The company reported earnings of $2.09 a share, coming 7 cents behind the $2.16 that analysts according to Refinitiv had been waiting for. Revenue at $26.49 billion was also below the $26.57 billion that analysts expected.

Looking ahead, the company said it is expecting to earn $10.03 a share for 2019. This is less than the $10.26 that analysts were waiting for.

Same-store sales growth is expected to be 5% with revenue growth of 3.3%.

Home Depot also announced that it is shifting its calendar for the 2019 fiscal year to include 52 weeks instead of 53 in 2018.

“As we look to 2019, most housing metrics are trending positive, albeit trending toward stability,” said CFO Carol Tome.

It was in December that housing starts dropped 11.2% according to the Commerce Department.
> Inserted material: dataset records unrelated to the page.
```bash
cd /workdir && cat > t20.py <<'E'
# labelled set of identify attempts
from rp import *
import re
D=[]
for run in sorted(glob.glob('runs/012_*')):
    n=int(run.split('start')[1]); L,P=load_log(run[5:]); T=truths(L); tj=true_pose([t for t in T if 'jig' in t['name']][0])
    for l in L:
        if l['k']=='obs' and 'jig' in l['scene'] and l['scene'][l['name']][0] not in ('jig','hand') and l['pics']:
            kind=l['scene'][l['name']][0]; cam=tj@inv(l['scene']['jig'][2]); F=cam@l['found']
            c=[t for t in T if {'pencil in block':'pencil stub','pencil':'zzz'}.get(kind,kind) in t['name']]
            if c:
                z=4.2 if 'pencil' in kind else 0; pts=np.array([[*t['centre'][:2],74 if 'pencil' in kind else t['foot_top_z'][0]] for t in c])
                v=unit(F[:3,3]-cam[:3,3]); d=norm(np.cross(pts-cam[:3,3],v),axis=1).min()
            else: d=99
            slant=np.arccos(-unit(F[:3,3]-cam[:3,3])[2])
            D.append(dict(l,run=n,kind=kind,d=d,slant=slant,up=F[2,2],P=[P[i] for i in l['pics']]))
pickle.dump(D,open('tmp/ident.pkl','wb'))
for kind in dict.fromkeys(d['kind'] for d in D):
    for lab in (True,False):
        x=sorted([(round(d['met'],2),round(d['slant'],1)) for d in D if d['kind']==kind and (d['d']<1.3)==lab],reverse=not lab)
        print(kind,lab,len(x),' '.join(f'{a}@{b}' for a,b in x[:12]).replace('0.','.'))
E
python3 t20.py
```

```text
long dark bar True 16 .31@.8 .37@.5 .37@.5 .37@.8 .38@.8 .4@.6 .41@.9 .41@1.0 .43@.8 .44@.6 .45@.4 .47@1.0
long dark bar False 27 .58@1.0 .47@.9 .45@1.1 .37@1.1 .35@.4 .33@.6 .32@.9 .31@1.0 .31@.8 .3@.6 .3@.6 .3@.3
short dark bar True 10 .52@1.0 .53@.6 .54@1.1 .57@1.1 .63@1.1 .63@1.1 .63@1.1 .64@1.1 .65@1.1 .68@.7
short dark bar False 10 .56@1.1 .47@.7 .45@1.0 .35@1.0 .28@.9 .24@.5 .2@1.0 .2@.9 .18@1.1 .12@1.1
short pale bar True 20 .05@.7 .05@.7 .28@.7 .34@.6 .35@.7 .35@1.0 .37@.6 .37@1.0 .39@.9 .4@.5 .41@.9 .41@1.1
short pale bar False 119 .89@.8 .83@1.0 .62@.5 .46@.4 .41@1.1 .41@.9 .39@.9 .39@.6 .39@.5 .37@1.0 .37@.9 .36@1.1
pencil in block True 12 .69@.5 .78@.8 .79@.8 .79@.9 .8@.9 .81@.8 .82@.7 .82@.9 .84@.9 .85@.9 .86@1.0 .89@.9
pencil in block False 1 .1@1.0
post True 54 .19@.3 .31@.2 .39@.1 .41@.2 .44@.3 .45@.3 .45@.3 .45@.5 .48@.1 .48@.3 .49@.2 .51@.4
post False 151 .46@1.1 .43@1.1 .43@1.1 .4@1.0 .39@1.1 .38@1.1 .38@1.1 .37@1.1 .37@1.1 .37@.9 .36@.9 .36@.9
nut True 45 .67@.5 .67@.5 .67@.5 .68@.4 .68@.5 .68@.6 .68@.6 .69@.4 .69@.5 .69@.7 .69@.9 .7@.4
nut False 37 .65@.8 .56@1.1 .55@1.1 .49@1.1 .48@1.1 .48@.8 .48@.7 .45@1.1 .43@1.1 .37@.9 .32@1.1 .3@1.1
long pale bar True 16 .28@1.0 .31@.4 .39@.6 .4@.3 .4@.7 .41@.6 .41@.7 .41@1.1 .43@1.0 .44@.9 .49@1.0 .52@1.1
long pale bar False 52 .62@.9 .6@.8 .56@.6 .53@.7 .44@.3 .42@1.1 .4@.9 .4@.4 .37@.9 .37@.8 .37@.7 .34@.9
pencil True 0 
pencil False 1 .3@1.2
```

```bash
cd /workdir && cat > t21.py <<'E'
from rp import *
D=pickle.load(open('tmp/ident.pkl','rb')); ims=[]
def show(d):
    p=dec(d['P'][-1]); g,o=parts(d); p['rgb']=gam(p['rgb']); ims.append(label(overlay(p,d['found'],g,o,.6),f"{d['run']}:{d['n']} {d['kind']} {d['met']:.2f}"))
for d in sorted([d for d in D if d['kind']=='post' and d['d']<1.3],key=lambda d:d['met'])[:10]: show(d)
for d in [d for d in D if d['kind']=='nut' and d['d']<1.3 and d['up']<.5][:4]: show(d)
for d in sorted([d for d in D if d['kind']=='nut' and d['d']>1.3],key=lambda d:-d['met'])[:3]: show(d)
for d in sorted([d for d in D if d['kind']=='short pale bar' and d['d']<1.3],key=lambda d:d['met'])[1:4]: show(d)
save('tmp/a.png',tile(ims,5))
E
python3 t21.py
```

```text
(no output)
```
This is the slowest pace of construction in over two years.

“Housing related metrics are moderating,” Tome said during the call. “But the drivers of home improvement spend are supportive of our outlook. Home prices continue to appreciate, the housing stock is aging, households are being formed and housing continues to turn over.”

According to Tome, the company expects the U.S. gross domestic product to grow by 2.6 percent during this year. The Fed said in December that it is forecasting GDP growth of 2.3 percent.

Disclaimer: We have no position in Home Depot Inc. (NYSE: HD) and have not been compensated for this article.